Libye : Tripoli sous les tirs, la capitale otage des rivalités entre milices liées au pouvoir

Depuis le lundi 12 mai, Tripoli vit au rythme des tirs et des explosions. Les habitants, terrés chez eux, sont contraints de rester éloignés des fenêtres ou de se réfugier dans les caves. La capitale libyenne est en proie à de violents affrontements, déclenchés par l’annonce de la mort de « Ghaniwa, » chef d’un des plus puissants groupes armés de la ville, et qui ont déjà fait au moins six morts.

« Il n’y a pas de route sécurisée. Pouvez-vous imaginer une capitale entière sans aucune route sécurisée qu’on peut prendre ? », s’indigne Sara Nader, 21 ans, cloîtrée chez elle depuis le début des combats. « Je connais personnellement une femme qui a dû accoucher chez elle, car aucune ambulance n’a pu venir l’aider. »

Ce conflit, qui oppose la Brigade 444 à la force Radaa, deux factions liées au pouvoir, suscite une vive inquiétude et une profonde incompréhension parmi les Tripolitains. « Les combats sont extrêmement intenses, pas comme ce que nous avons pu vivre avant », témoigne une habitante de 31 ans, souhaitant rester anonyme. « Et c’est la première fois qu’un Premier ministre annonce une opération dans des zones densément peuplées. »

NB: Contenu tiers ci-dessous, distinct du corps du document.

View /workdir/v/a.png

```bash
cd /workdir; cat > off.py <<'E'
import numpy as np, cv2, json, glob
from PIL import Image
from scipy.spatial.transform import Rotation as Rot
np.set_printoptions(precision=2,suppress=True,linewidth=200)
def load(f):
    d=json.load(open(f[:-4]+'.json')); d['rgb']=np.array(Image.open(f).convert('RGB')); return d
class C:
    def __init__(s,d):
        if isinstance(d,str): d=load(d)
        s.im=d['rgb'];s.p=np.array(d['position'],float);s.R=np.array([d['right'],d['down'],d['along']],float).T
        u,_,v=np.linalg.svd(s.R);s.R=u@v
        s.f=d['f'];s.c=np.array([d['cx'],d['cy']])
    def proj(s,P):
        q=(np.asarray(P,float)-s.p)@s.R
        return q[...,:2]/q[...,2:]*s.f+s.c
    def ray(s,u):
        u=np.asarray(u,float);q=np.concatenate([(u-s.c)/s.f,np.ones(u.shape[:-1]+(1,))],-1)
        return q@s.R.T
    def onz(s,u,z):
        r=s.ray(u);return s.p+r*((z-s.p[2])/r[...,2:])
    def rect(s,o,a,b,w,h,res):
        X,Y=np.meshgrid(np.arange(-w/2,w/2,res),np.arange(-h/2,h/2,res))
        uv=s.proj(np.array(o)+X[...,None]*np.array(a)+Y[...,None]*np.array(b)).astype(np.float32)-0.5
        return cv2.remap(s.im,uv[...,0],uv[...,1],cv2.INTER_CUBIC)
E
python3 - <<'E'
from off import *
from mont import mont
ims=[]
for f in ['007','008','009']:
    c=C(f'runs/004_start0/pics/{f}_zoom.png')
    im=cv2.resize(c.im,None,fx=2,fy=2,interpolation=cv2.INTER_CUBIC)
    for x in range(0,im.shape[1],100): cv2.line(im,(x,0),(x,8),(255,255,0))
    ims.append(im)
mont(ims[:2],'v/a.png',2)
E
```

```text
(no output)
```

« Les membres du gouvernement s’entretuent », s’interroge l’habitante. « Nous ne comprenons pas le but de cette opération militaire. Nous ne comprenons pas en quoi elle sert l’intérêt des Libyens. »

Prise en otage par la rivalité entre milices censées assurer la sécurité de la capitale depuis la révolution de 2011, la population de Tripoli redoute un conflit qui s’éternise et qui menace de plonger la ville dans un chaos encore plus profond. La situation humanitaire se dégrade rapidement, avec des difficultés d’accès aux soins et aux biens de première nécessité.

S. Tenplar Ngwadi

Laisser un commentaire

Vous avez peut-être manqué ceci ?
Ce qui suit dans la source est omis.